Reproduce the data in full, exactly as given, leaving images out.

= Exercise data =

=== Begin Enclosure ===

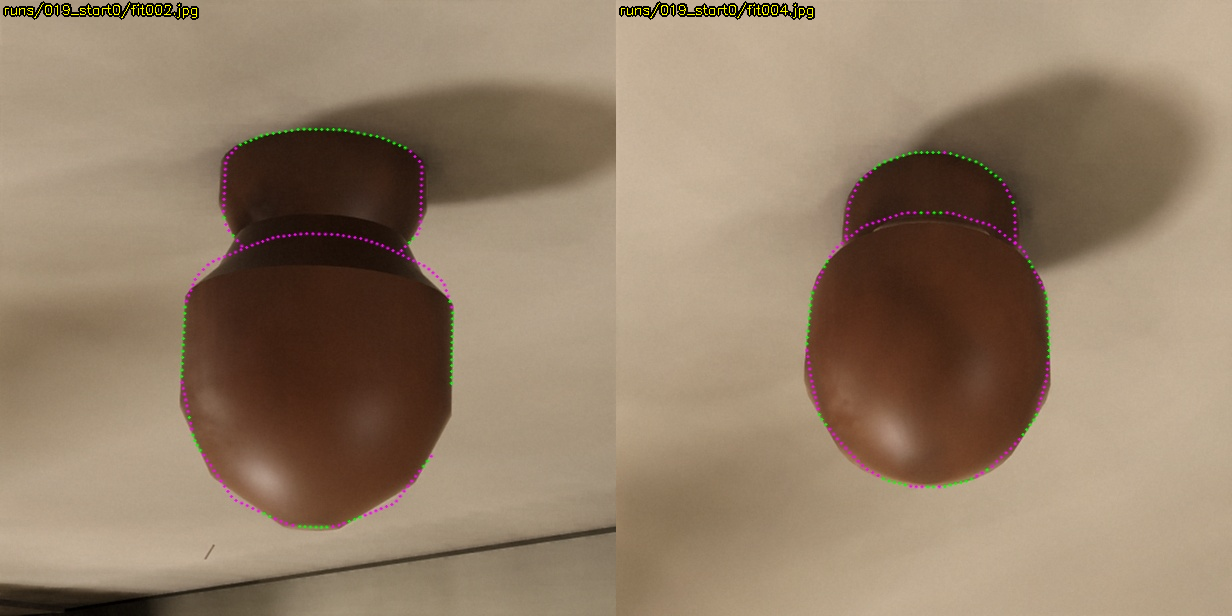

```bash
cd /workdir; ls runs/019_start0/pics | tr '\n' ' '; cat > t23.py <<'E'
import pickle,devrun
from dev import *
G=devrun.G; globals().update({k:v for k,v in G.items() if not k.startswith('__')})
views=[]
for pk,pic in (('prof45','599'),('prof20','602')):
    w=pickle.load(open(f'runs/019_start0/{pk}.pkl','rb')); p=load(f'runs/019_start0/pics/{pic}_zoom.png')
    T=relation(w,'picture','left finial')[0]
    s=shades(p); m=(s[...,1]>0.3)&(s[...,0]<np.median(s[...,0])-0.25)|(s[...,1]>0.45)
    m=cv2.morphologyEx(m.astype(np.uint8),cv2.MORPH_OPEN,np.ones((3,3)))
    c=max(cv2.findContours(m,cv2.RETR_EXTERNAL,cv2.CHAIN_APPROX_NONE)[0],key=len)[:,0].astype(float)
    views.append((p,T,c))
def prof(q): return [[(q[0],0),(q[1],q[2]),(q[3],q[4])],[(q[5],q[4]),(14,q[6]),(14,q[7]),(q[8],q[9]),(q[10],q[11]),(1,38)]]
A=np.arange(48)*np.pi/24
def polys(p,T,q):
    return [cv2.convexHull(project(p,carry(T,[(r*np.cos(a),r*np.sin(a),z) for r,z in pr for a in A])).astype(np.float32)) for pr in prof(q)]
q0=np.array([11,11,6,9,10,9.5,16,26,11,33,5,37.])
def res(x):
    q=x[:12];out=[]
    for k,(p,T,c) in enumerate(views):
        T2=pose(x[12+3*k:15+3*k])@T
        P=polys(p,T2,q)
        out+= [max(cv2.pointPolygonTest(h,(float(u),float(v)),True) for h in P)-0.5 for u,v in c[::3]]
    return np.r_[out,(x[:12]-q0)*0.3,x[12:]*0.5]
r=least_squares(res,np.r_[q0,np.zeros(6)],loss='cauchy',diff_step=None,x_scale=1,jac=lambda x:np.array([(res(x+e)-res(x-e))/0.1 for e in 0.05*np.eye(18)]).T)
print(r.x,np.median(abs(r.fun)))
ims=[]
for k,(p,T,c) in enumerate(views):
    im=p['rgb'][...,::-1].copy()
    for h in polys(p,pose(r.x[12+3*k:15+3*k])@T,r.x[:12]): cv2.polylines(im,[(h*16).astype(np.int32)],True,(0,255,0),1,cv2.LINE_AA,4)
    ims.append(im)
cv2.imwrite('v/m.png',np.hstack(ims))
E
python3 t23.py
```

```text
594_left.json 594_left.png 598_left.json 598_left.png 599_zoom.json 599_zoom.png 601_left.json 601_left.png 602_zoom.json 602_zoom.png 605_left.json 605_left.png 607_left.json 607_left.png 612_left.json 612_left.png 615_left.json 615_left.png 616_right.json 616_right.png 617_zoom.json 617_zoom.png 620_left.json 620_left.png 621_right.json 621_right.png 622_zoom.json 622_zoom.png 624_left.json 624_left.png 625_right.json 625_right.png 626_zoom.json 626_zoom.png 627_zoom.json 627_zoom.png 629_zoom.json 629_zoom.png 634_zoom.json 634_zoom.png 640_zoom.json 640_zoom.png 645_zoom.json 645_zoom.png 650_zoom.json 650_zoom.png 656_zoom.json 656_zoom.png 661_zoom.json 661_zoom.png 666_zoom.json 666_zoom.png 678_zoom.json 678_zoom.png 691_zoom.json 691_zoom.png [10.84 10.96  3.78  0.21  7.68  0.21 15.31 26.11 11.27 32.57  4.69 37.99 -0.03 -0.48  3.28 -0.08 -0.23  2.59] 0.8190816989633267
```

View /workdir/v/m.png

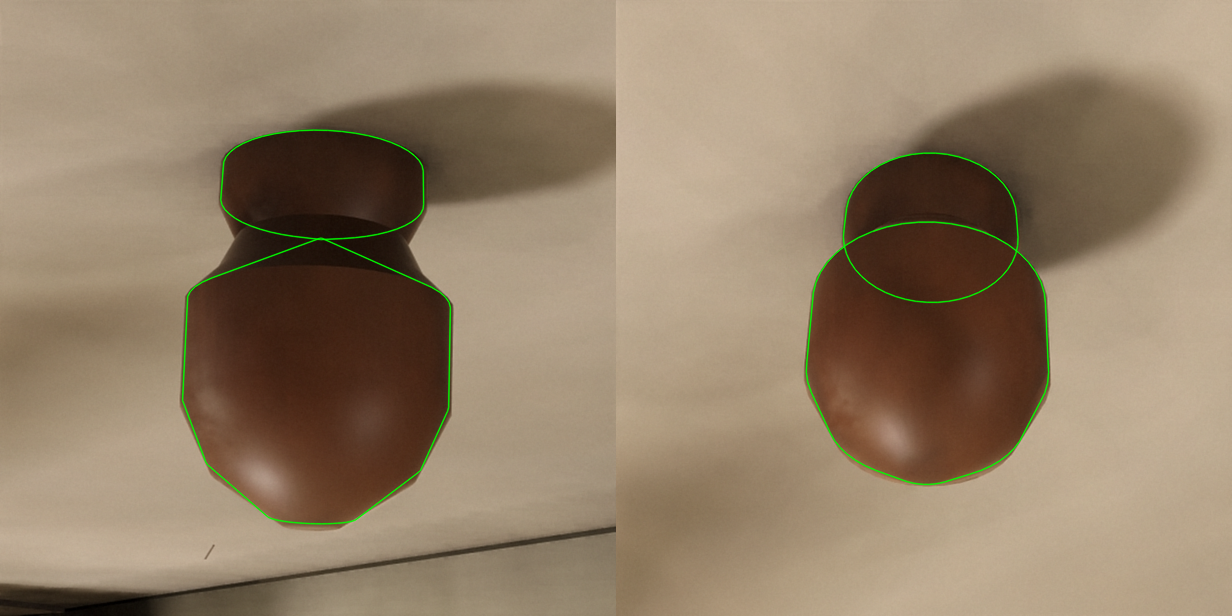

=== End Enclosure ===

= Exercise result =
```bash
cd /workdir; ls runs/019_start0/pics | tr '\n' ' '; cat > t23.py <<'E'
import pickle,devrun
from dev import *
G=devrun.G; globals().update({k:v for k,v in G.items() if not k.startswith('__')})
views=[]
for pk,pic in (('prof45','599'),('prof20','602')):
    w=pickle.load(open(f'runs/019_start0/{pk}.pkl','rb')); p=load(f'runs/019_start0/pics/{pic}_zoom.png')
    T=relation(w,'picture','left finial')[0]
    s=shades(p); m=(s[...,1]>0.3)&(s[...,0]<np.median(s[...,0])-0.25)|(s[...,1]>0.45)
    m=cv2.morphologyEx(m.astype(np.uint8),cv2.MORPH_OPEN,np.ones((3,3)))
    c=max(cv2.findContours(m,cv2.RETR_EXTERNAL,cv2.CHAIN_APPROX_NONE)[0],key=len)[:,0].astype(float)
    views.append((p,T,c))
def prof(q): return [[(q[0],0),(q[1],q[2]),(q[3],q[4])],[(q[5],q[4]),(14,q[6]),(14,q[7]),(q[8],q[9]),(q[10],q[11]),(1,38)]]
A=np.arange(48)*np.pi/24
def polys(p,T,q):
    return [cv2.convexHull(project(p,carry(T,[(r*np.cos(a),r*np.sin(a),z) for r,z in pr for a in A])).astype(np.float32)) for pr in prof(q)]
q0=np.array([11,11,6,9,10,9.5,16,26,11,33,5,37.])
def res(x):
    q=x[:12];out=[]
    for k,(p,T,c) in enumerate(views):
        T2=pose(x[12+3*k:15+3*k])@T
        P=polys(p,T2,q)
        out+= [max(cv2.pointPolygonTest(h,(float(u),float(v)),True) for h in P)-0.5 for u,v in c[::3]]
    return np.r_[out,(x[:12]-q0)*0.3,x[12:]*0.5]
r=least_squares(res,np.r_[q0,np.zeros(6)],loss='cauchy',diff_step=None,x_scale=1,jac=lambda x:np.array([(res(x+e)-res(x-e))/0.1 for e in 0.05*np.eye(18)]).T)
print(r.x,np.median(abs(r.fun)))
ims=[]
for k,(p,T,c) in enumerate(views):
    im=p['rgb'][...,::-1].copy()
    for h in polys(p,pose(r.x[12+3*k:15+3*k])@T,r.x[:12]): cv2.polylines(im,[(h*16).astype(np.int32)],True,(0,255,0),1,cv2.LINE_AA,4)
    ims.append(im)
cv2.imwrite('v/m.png',np.hstack(ims))
E
python3 t23.py
```

```text
594_left.json 594_left.png 598_left.json 598_left.png 599_zoom.json 599_zoom.png 601_left.json 601_left.png 602_zoom.json 602_zoom.png 605_left.json 605_left.png 607_left.json 607_left.png 612_left.json 612_left.png 615_left.json 615_left.png 616_right.json 616_right.png 617_zoom.json 617_zoom.png 620_left.json 620_left.png 621_right.json 621_right.png 622_zoom.json 622_zoom.png 624_left.json 624_left.png 625_right.json 625_right.png 626_zoom.json 626_zoom.png 627_zoom.json 627_zoom.png 629_zoom.json 629_zoom.png 634_zoom.json 634_zoom.png 640_zoom.json 640_zoom.png 645_zoom.json 645_zoom.png 650_zoom.json 650_zoom.png 656_zoom.json 656_zoom.png 661_zoom.json 661_zoom.png 666_zoom.json 666_zoom.png 678_zoom.json 678_zoom.png 691_zoom.json 691_zoom.png [10.84 10.96  3.78  0.21  7.68  0.21 15.31 26.11 11.27 32.57  4.69 37.99 -0.03 -0.48  3.28 -0.08 -0.23  2.59] 0.8190816989633267
```

View /workdir/v/m.png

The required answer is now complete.